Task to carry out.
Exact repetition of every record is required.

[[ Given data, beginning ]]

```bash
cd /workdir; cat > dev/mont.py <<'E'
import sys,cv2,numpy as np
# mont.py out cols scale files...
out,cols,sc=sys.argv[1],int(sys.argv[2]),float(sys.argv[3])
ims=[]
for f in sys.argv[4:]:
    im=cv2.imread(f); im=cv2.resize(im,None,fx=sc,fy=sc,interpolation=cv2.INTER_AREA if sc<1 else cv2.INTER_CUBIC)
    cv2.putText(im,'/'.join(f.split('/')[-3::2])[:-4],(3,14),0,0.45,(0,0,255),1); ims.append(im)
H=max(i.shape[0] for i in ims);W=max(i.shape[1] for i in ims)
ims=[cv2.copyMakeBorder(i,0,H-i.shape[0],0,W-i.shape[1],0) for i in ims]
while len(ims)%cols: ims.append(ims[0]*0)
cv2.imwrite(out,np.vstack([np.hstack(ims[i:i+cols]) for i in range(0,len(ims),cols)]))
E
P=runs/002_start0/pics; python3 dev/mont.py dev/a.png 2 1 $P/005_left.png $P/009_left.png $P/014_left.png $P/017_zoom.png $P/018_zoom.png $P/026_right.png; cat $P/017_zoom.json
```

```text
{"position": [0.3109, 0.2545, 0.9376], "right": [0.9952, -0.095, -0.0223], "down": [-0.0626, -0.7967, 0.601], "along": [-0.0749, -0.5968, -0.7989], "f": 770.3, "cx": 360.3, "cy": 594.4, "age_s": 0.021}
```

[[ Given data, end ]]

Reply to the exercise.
```bash
cd /workdir; cat > dev/mont.py <<'E'
import sys,cv2,numpy as np
# mont.py out cols scale files...
out,cols,sc=sys.argv[1],int(sys.argv[2]),float(sys.argv[3])
ims=[]
for f in sys.argv[4:]:
    im=cv2.imread(f); im=cv2.resize(im,None,fx=sc,fy=sc,interpolation=cv2.INTER_AREA if sc<1 else cv2.INTER_CUBIC)
    cv2.putText(im,'/'.join(f.split('/')[-3::2])[:-4],(3,14),0,0.45,(0,0,255),1); ims.append(im)
H=max(i.shape[0] for i in ims);W=max(i.shape[1] for i in ims)
ims=[cv2.copyMakeBorder(i,0,H-i.shape[0],0,W-i.shape[1],0) for i in ims]
while len(ims)%cols: ims.append(ims[0]*0)
cv2.imwrite(out,np.vstack([np.hstack(ims[i:i+cols]) for i in range(0,len(ims),cols)]))
E
P=runs/002_start0/pics; python3 dev/mont.py dev/a.png 2 1 $P/005_left.png $P/009_left.png $P/014_left.png $P/017_zoom.png $P/018_zoom.png $P/026_right.png; cat $P/017_zoom.json
```

```text
{"position": [0.3109, 0.2545, 0.9376], "right": [0.9952, -0.095, -0.0223], "down": [-0.0626, -0.7967, 0.601], "along": [-0.0749, -0.5968, -0.7989], "f": 770.3, "cx": 360.3, "cy": 594.4, "age_s": 0.021}
```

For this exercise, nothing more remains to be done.